岡崎魁眨了眨眼睛,“哪有太暴力?哪有打人?只不過是將鬧事的人拉出去而已……”
話還沒說完,外面就傳來了撕心裂肺的慘叫聲。
“還說不暴力,還說沒打人,你聽聽這聲音……”
“就是啊,聽着就讓人心痛。”
“原來還覺得這家店還不錯,現在怎麼這麼黑?不敢再住了。”
“說起來,昨天晚上,洗澡的時候根本沒有熱水。”
“還有浴衣,是別人穿過的,身上還有女人的頭髮,老婆,你看,這真不是我的錯,是這家店本身就不行。”
衆人越說越氣,紛紛說起自己在這間店裡的遭遇。
鄭軻翻了翻白眼,這個睿山枝津也,方法也未免太……太見不得人了。
這時,睿山枝津也輕咳了一聲,瞥了一眼上田武。
上田武知道,該他登場了。
“啪!”
上田武拍桌而起,對着岡崎魁說道:“岡崎師傅,你在做什麼!我們的客人,是你的出氣筒嗎?大石榛名,你出去看看那位客人怎麼樣了?”

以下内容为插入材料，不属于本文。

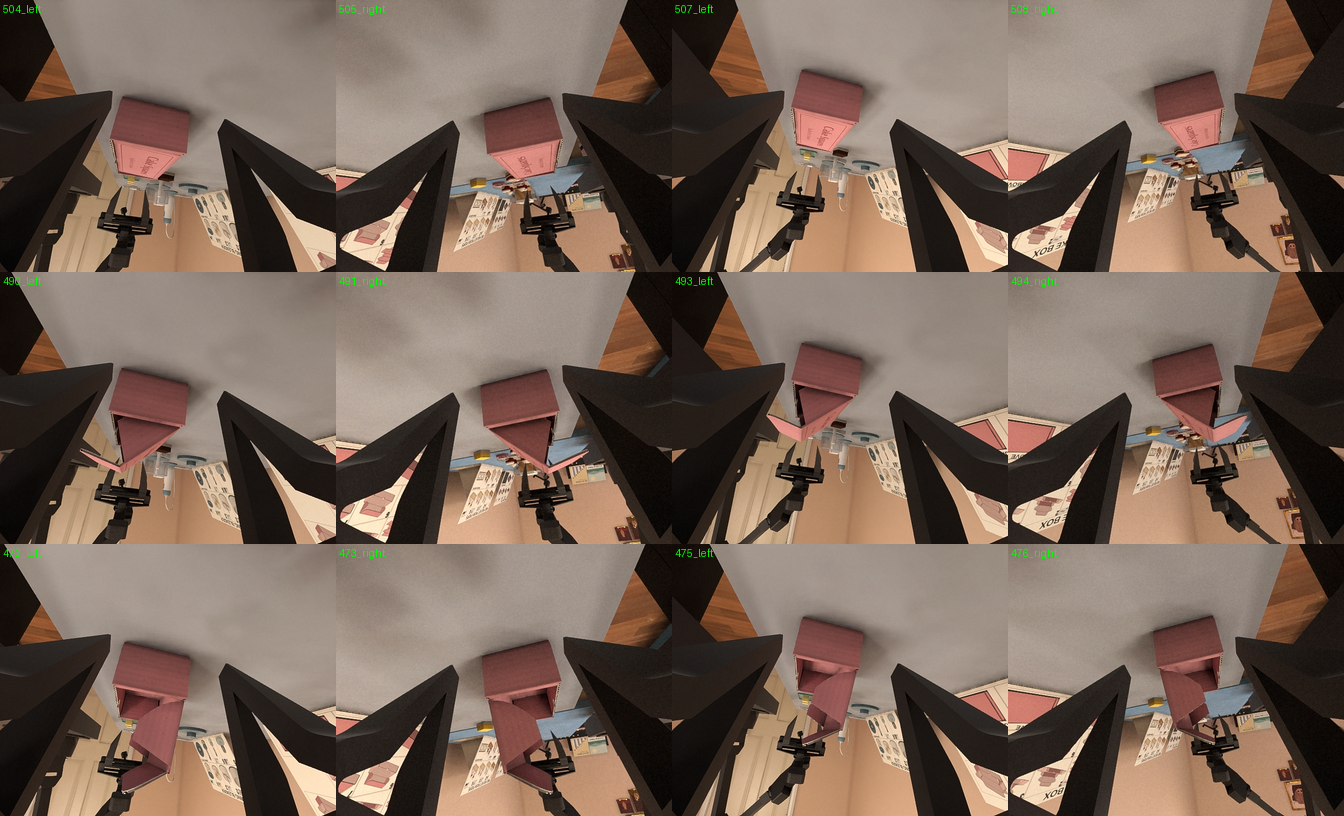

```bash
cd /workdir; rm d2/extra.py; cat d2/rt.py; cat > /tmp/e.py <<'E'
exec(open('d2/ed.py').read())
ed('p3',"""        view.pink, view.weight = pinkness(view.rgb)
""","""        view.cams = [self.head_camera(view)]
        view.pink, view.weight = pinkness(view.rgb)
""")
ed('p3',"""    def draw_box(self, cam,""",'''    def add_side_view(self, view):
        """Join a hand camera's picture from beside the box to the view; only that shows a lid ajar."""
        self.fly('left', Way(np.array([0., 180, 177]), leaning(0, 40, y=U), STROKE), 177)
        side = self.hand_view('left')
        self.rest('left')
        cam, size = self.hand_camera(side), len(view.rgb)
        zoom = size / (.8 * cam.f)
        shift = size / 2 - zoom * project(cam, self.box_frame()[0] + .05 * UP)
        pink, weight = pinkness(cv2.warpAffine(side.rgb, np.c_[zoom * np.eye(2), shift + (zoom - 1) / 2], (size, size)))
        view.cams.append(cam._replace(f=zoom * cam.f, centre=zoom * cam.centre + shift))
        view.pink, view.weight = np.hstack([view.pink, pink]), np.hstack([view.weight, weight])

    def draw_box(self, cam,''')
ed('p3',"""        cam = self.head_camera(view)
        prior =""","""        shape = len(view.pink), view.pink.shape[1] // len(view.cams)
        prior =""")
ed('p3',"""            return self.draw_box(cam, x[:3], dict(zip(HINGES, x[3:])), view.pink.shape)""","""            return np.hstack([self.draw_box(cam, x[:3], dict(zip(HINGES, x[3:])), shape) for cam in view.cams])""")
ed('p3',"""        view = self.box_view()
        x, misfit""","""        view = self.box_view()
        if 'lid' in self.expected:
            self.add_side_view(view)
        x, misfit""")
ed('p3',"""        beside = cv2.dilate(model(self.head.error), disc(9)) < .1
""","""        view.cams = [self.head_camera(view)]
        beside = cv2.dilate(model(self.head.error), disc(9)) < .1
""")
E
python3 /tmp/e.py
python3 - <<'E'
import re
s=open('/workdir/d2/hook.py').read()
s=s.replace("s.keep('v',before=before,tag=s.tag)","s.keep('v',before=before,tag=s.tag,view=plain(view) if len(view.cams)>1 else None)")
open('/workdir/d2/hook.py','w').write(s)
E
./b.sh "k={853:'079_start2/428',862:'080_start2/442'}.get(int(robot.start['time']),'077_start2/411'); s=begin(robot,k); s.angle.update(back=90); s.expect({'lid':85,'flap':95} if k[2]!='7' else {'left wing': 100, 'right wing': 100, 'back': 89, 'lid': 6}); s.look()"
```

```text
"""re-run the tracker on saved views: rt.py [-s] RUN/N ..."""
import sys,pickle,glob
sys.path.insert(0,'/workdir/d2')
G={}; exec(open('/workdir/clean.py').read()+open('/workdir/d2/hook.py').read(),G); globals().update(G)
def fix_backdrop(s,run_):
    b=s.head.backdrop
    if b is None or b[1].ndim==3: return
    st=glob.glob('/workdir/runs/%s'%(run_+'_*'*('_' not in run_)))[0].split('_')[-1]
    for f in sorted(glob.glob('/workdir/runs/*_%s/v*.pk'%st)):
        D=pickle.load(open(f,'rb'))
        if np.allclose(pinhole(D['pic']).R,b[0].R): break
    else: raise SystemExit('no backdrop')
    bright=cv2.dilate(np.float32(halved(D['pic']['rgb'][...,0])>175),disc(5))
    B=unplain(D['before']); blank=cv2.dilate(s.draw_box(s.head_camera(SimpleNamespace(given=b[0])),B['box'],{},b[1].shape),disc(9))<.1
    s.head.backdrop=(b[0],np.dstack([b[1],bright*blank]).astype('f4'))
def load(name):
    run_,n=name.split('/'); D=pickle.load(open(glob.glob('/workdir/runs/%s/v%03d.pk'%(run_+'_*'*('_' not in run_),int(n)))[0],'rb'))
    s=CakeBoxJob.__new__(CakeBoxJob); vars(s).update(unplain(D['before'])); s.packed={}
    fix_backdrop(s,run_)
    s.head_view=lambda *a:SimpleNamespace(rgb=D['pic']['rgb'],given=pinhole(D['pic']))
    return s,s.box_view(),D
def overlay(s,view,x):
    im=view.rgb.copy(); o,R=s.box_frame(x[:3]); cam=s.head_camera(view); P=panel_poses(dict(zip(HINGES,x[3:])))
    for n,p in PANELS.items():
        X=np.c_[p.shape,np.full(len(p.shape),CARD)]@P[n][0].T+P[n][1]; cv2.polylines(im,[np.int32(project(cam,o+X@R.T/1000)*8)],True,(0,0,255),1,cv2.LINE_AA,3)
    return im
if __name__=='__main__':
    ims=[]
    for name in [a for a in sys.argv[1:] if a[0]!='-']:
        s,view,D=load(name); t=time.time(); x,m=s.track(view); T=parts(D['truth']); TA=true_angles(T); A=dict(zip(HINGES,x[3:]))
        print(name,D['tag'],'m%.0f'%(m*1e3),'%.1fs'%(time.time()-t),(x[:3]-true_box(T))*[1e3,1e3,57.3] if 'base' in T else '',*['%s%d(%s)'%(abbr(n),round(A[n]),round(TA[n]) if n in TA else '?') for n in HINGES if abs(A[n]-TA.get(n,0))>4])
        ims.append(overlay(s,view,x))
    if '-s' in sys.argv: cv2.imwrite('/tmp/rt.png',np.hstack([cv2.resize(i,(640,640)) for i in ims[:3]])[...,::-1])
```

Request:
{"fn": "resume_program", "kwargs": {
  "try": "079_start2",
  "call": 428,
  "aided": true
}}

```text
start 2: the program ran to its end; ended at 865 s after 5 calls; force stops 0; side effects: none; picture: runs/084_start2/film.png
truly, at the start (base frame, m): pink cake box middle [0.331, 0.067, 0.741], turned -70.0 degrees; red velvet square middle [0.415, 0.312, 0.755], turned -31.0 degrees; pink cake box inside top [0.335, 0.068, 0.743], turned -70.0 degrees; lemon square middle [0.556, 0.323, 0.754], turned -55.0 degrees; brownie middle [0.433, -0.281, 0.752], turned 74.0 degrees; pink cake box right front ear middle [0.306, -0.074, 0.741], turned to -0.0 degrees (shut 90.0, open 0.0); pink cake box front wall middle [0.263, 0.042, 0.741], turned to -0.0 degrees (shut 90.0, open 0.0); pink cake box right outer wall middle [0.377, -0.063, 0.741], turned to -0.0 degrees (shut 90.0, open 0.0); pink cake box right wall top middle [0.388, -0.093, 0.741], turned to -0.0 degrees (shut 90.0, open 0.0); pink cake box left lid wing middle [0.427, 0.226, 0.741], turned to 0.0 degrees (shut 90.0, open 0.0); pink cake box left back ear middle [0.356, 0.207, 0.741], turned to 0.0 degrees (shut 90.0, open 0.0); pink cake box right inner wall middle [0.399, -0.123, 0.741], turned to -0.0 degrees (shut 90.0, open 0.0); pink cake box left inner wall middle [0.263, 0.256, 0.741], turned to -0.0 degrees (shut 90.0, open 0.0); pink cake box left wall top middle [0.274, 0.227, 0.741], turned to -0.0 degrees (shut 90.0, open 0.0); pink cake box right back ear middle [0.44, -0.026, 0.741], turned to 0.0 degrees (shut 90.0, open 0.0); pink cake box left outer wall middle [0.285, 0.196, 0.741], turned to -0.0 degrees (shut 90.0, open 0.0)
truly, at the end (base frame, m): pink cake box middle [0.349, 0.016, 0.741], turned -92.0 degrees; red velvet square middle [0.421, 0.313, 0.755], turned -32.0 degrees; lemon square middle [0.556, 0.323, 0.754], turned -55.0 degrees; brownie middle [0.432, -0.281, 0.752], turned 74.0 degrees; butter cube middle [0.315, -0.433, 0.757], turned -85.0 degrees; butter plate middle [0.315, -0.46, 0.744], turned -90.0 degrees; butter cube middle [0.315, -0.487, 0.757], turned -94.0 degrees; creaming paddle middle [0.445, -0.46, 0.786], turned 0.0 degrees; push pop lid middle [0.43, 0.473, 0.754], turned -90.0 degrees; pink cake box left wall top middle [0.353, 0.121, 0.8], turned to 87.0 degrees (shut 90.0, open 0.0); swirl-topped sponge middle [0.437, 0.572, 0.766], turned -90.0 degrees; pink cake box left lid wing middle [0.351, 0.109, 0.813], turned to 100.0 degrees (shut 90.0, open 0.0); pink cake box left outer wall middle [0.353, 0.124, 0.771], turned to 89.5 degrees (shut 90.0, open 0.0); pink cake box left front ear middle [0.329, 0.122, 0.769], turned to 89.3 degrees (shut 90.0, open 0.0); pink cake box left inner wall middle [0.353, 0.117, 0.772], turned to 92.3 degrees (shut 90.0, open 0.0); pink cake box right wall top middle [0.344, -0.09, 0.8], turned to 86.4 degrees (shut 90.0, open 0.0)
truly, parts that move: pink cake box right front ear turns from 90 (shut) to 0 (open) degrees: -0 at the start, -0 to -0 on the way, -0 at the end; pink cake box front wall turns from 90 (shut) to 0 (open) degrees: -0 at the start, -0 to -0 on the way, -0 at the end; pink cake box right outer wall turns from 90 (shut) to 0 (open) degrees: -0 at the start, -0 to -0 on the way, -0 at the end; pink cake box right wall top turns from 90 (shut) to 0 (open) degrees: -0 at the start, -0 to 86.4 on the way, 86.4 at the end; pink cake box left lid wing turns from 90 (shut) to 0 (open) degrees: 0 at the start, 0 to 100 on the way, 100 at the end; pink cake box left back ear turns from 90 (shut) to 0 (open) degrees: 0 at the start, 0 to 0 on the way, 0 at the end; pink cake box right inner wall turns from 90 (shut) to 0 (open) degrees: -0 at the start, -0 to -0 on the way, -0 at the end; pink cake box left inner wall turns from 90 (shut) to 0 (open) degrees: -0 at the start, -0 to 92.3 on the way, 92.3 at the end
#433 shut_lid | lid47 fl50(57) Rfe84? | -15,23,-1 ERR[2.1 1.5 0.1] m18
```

“呦,上田老爺,這……您也看到了,廚房裡怎麼會有那種……蒼蠅,分明是那小子在污衊我們。”岡崎魁皺着眉頭,頗爲不滿地瞥了一眼上田武。
“我們是星級酒店,靠的就是優質體貼的服務。敢對我的顧客動手動腳,我這裡養不住你這尊大神!”上田武攥緊了拳頭。
“哎呀,你的意思是,你要開除我?”岡崎魁不可思議地看着上田武,臉上露出了驚訝地神色,但在上田武看來,這種驚訝更像是嘲諷。
“沒錯,因爲你糟糕的表現,我覺得你沒有必要再呆在這裡!”上田武咬着牙說道。
“憑……憑什麼?我可是高橋經理帶來的人,你沒有資格開除我!”岡崎魁瞪大眼睛,怒瞪着上田武。
上田武被氣得瑟瑟發抖,“是的,你是高橋間經理帶來的人,但是,你也記住,這家酒店是上田家的。你立刻給我——滾!”
岡崎魁也慌張了起來,他也知道剛纔自己說錯了話。無論是他對上田武是多麼不屑,但他至少還是彩葉之庭的主人。剛纔直接跳過上田武,而把高橋間擡了出來,確實有失考慮。只是,剛纔的情形也太危險了……
哎呀,早知道這樣,就不惹那個二愣子了。自己退一步,也沒什麼大不了。
就在岡崎魁騎虎難下的時候,突然有個聲音,把他從進退兩難的境地解救了出來。
“上田老爺,岡崎君確實做的有錯,我想他也認識到自己的過失。對他稍作懲罰就行,開除是否太嚴厲了一些。”
鄭軻的視線移動到聲音傳來的方向。
說話的人是一個年紀大約有40多歲,帶着高高的廚師帽,神色嚴肅,看樣子應該是彩葉之庭的廚師長。
廚師長爲一名廚師頂撞上田武,鄭軻並不感到驚訝,真正讓他吃驚的是在廚師長的身後,還站着十幾名廚師——除了慄山仁之外,所有的廚師都站了出來。